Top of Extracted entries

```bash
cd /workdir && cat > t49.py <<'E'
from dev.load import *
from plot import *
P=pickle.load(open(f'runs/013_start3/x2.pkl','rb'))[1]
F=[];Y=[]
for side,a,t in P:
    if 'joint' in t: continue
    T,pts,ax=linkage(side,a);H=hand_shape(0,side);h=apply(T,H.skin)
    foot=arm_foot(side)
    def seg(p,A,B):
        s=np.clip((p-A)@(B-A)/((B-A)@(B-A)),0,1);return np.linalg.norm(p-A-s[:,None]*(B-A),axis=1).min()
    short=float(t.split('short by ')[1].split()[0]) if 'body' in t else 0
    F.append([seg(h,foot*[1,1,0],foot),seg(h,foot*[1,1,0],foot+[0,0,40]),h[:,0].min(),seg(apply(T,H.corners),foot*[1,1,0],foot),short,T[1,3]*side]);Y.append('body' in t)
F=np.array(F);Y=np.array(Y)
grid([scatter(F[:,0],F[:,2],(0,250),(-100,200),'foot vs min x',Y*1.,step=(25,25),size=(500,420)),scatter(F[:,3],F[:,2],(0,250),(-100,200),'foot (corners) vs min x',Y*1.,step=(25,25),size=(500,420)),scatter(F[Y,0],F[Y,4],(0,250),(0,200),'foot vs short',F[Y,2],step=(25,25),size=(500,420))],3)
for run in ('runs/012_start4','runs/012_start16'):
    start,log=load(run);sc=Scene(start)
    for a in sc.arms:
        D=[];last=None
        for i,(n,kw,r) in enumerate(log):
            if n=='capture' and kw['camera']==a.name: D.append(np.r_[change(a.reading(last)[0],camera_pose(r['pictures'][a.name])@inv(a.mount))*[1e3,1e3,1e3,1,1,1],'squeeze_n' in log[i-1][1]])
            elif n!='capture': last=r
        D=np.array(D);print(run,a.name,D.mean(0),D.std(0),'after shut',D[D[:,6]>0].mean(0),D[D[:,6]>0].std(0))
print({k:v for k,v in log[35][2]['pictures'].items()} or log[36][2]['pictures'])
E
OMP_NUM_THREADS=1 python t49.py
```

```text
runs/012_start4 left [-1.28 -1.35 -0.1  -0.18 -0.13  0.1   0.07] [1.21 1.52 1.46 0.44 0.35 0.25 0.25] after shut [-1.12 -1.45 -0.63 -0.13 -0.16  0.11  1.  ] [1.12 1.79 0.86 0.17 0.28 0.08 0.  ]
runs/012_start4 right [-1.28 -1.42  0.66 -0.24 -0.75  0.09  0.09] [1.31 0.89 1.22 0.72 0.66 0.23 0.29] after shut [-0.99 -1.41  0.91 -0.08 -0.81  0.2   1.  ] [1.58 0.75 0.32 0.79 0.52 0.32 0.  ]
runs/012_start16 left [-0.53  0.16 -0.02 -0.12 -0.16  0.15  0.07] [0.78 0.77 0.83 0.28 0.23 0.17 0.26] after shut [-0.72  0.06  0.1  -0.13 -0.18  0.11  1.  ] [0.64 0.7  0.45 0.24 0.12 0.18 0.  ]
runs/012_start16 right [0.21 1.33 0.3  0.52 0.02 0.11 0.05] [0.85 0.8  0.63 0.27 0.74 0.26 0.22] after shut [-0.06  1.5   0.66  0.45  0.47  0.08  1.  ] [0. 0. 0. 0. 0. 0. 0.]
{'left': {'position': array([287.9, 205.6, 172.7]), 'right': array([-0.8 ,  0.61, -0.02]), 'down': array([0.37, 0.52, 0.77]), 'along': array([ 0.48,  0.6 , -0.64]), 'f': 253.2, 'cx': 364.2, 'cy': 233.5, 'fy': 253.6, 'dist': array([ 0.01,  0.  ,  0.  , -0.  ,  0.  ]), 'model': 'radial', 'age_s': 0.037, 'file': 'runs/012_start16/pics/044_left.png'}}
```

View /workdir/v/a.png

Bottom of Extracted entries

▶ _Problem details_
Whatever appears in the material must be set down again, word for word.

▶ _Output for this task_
```bash
cd /workdir && cat > t49.py <<'E'
from dev.load import *
from plot import *
P=pickle.load(open(f'runs/013_start3/x2.pkl','rb'))[1]
F=[];Y=[]
for side,a,t in P:
    if 'joint' in t: continue
    T,pts,ax=linkage(side,a);H=hand_shape(0,side);h=apply(T,H.skin)
    foot=arm_foot(side)
    def seg(p,A,B):
        s=np.clip((p-A)@(B-A)/((B-A)@(B-A)),0,1);return np.linalg.norm(p-A-s[:,None]*(B-A),axis=1).min()
    short=float(t.split('short by ')[1].split()[0]) if 'body' in t else 0
    F.append([seg(h,foot*[1,1,0],foot),seg(h,foot*[1,1,0],foot+[0,0,40]),h[:,0].min(),seg(apply(T,H.corners),foot*[1,1,0],foot),short,T[1,3]*side]);Y.append('body' in t)
F=np.array(F);Y=np.array(Y)
grid([scatter(F[:,0],F[:,2],(0,250),(-100,200),'foot vs min x',Y*1.,step=(25,25),size=(500,420)),scatter(F[:,3],F[:,2],(0,250),(-100,200),'foot (corners) vs min x',Y*1.,step=(25,25),size=(500,420)),scatter(F[Y,0],F[Y,4],(0,250),(0,200),'foot vs short',F[Y,2],step=(25,25),size=(500,420))],3)
for run in ('runs/012_start4','runs/012_start16'):
    start,log=load(run);sc=Scene(start)
    for a in sc.arms:
        D=[];last=None
        for i,(n,kw,r) in enumerate(log):
            if n=='capture' and kw['camera']==a.name: D.append(np.r_[change(a.reading(last)[0],camera_pose(r['pictures'][a.name])@inv(a.mount))*[1e3,1e3,1e3,1,1,1],'squeeze_n' in log[i-1][1]])
            elif n!='capture': last=r
        D=np.array(D);print(run,a.name,D.mean(0),D.std(0),'after shut',D[D[:,6]>0].mean(0),D[D[:,6]>0].std(0))
print({k:v for k,v in log[35][2]['pictures'].items()} or log[36][2]['pictures'])
E
OMP_NUM_THREADS=1 python t49.py
```

```text
runs/012_start4 left [-1.28 -1.35 -0.1  -0.18 -0.13  0.1   0.07] [1.21 1.52 1.46 0.44 0.35 0.25 0.25] after shut [-1.12 -1.45 -0.63 -0.13 -0.16  0.11  1.  ] [1.12 1.79 0.86 0.17 0.28 0.08 0.  ]
runs/012_start4 right [-1.28 -1.42  0.66 -0.24 -0.75  0.09  0.09] [1.31 0.89 1.22 0.72 0.66 0.23 0.29] after shut [-0.99 -1.41  0.91 -0.08 -0.81  0.2   1.  ] [1.58 0.75 0.32 0.79 0.52 0.32 0.  ]
runs/012_start16 left [-0.53  0.16 -0.02 -0.12 -0.16  0.15  0.07] [0.78 0.77 0.83 0.28 0.23 0.17 0.26] after shut [-0.72  0.06  0.1  -0.13 -0.18  0.11  1.  ] [0.64 0.7  0.45 0.24 0.12 0.18 0.  ]
runs/012_start16 right [0.21 1.33 0.3  0.52 0.02 0.11 0.05] [0.85 0.8  0.63 0.27 0.74 0.26 0.22] after shut [-0.06  1.5   0.66  0.45  0.47  0.08  1.  ] [0. 0. 0. 0. 0. 0. 0.]
{'left': {'position': array([287.9, 205.6, 172.7]), 'right': array([-0.8 ,  0.61, -0.02]), 'down': array([0.37, 0.52, 0.77]), 'along': array([ 0.48,  0.6 , -0.64]), 'f': 253.2, 'cx': 364.2, 'cy': 233.5, 'fy': 253.6, 'dist': array([ 0.01,  0.  ,  0.  , -0.  ,  0.  ]), 'model': 'radial', 'age_s': 0.037, 'file': 'runs/012_start16/pics/044_left.png'}}
```

View /workdir/v/a.png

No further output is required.